I’ve always loved English, and I am a confessed Grammar Snob.  I’m not perfect, but I try.  I tell people all the time that I took AP English in high school and tested out of college English.  Thus, I’ve never taken any English beyond my high school years.  So, it’s not like I have a Master’s in it.  This stuff isn’t hard; it just requires attention to detail.

I’m already rambling.

Anyway, I have always wanted to write a book.  A few years back, I spent a bulk of my spare time trying to draft a fictional novel loosely based on real crazy characters.  I think I wrote 14 chapters or so before I lost steam.  My spare time became less bulky.  Regardless, I still wanted to write a book and say, “I’m a published author”.

As everyone knows, both of my twin sons were diagnosed with the craptastic Type One Diabetes in 2012, five months apart.  To say 2012 sucked (in that regard) is an understatement.  Between that, working overtime, and my baby girl getting married, I was an emotional wreck inside.

Aiden’s 1-year Diabetes Anniversary (Diaversary) was in February.  In January, I really started struggling emotionally all over again.  I was having flashbacks of the pain and anguish I felt on that fateful February day. I was getting angry at the whole situation again.  I really felt myself sinking all over again.

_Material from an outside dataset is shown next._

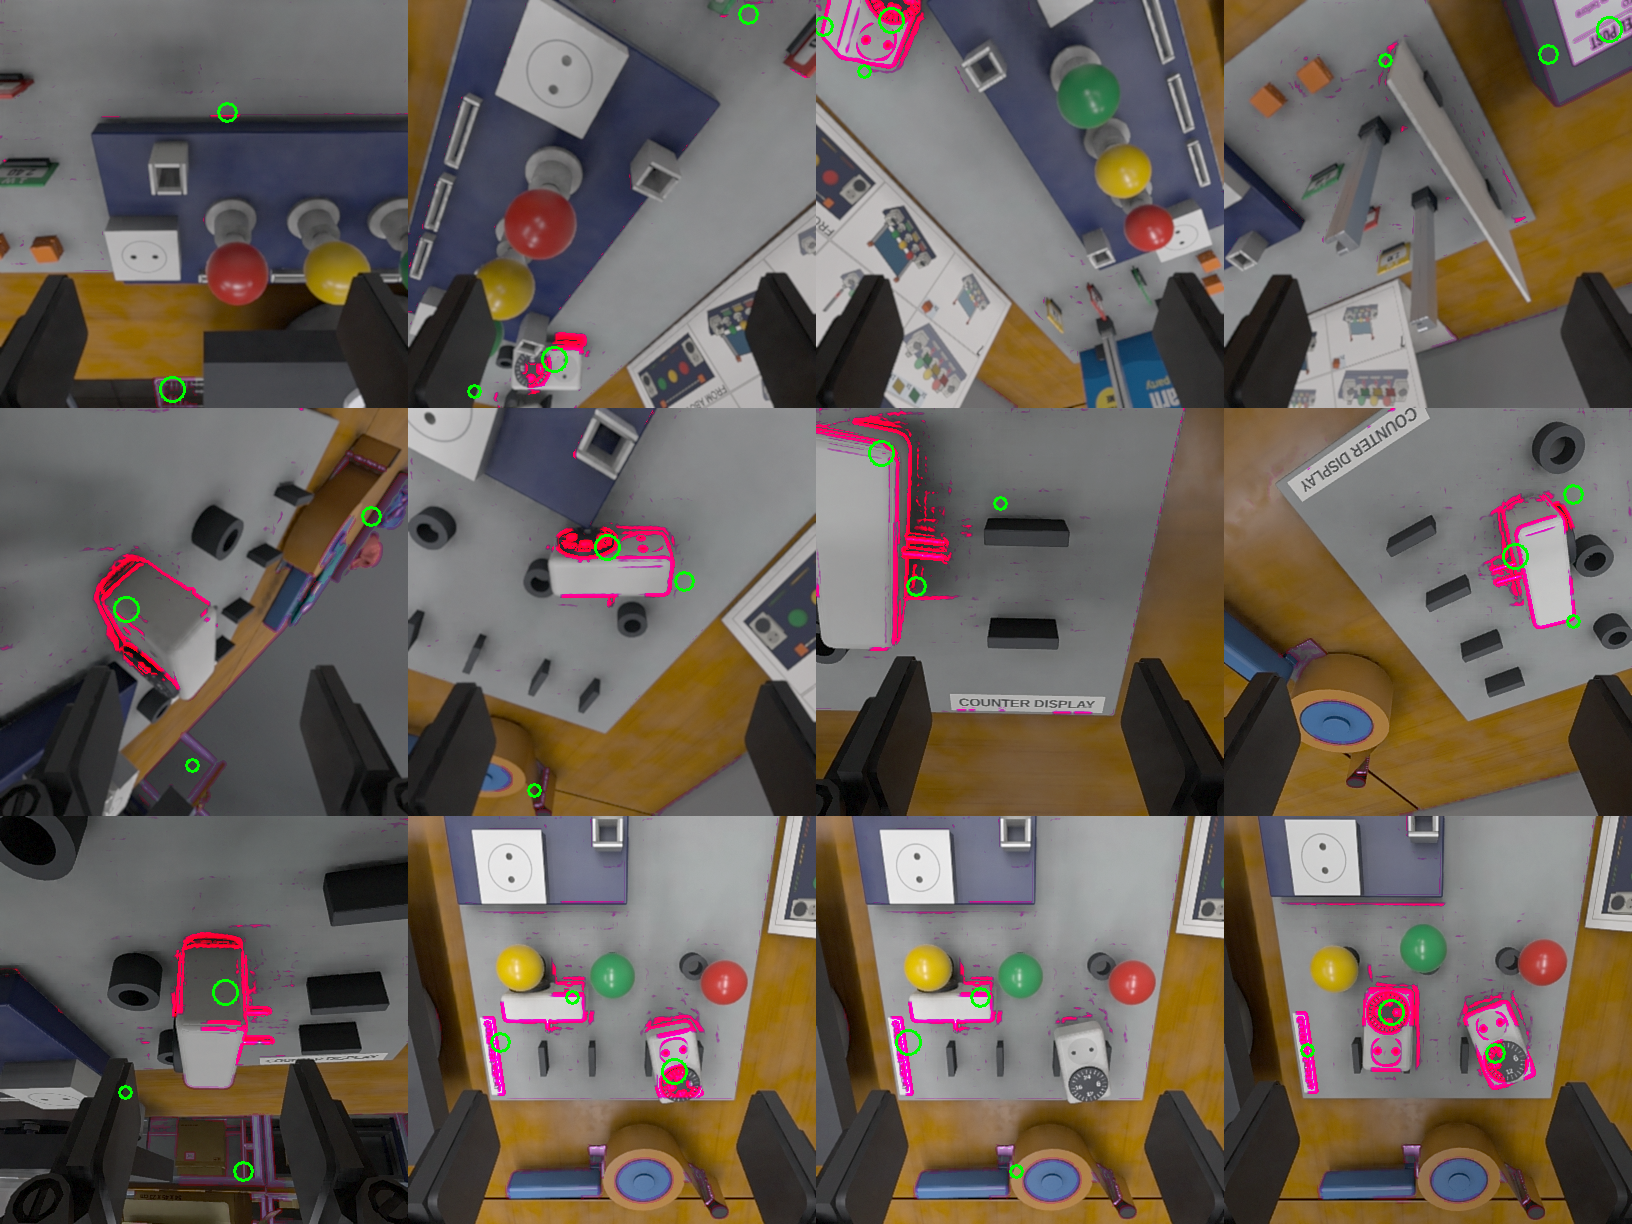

 Around the same time, an old friend of mine contacted me about her son’s symptoms.  He was screaming, “I have Type One Diabetes”.  The same day she messaged me, he was in the hospital with this craptastic diagnosis.  Needless to say, I received a lot of messages from her.  I welcomed them all.  Messages with questions, messages with feelings.  This, too, catapulted me back to that February (and August) day.
I was so happy to help my friend, J.  I was glad I could be there for her for two reasons: 1) She was there for me when I was on bedrest with my twins.  She helped take care of me and my kids, and for that, I’m forever grateful. And 2) I really wished I had had someone to bounce questions and feelings off of when Aiden was first diagnosed.  Besides my husband, I was pretty much alone.  Knowing I couldn't fix it was a tough pill to swallow!

(Later, I was introduced to TOFN, and let me tell you, hearing people speak your language and validate your feelings is very therapeutic.  That group was the lifeline I needed!)

Reliving all those still-raw emotions and helping my friend sparked the idea for my book.  I had the idea that if I could help at least one person not feel crazy or alone, then I had won.  I made an outline of my chapter ideas and things I wanted to include, and I began to write.  It was cathartic and therapeutic.  Frankly, it helped me re-process all of the conflicting, sad, and confusing emotions I had surrounding my boys’ diagnoses and their upcoming Diaversaries.  The book gave me something to focus on, and it really helped in the Acceptance phase of grief.

I showed my work to my equally grammar-snobby friend, Melissa, when it was still pretty raw.  She said, “You’ve got good bones; now you need some meat on those bones.”  I thanked her for the back-handed compliment, and I assured her I did not need to gain any weight.  OOHH, the book.  She was talking about the content.  I see. 

After I put the said meat on the said bones, I had my husband read it.  He’d already read some of the preliminary stuff.  If my husband is anything, he’s honest.  Sometimes brutally so.  He pulled no punches with me.  He told me what needed to be fixed, added to or changed.  I stuck my lower lip out, but I did it, and I think it made the book better. Since this is sort of a horror story, I think he expected it to be very much like Stephen King, but I’m totally less nerdy and creepy than SK is!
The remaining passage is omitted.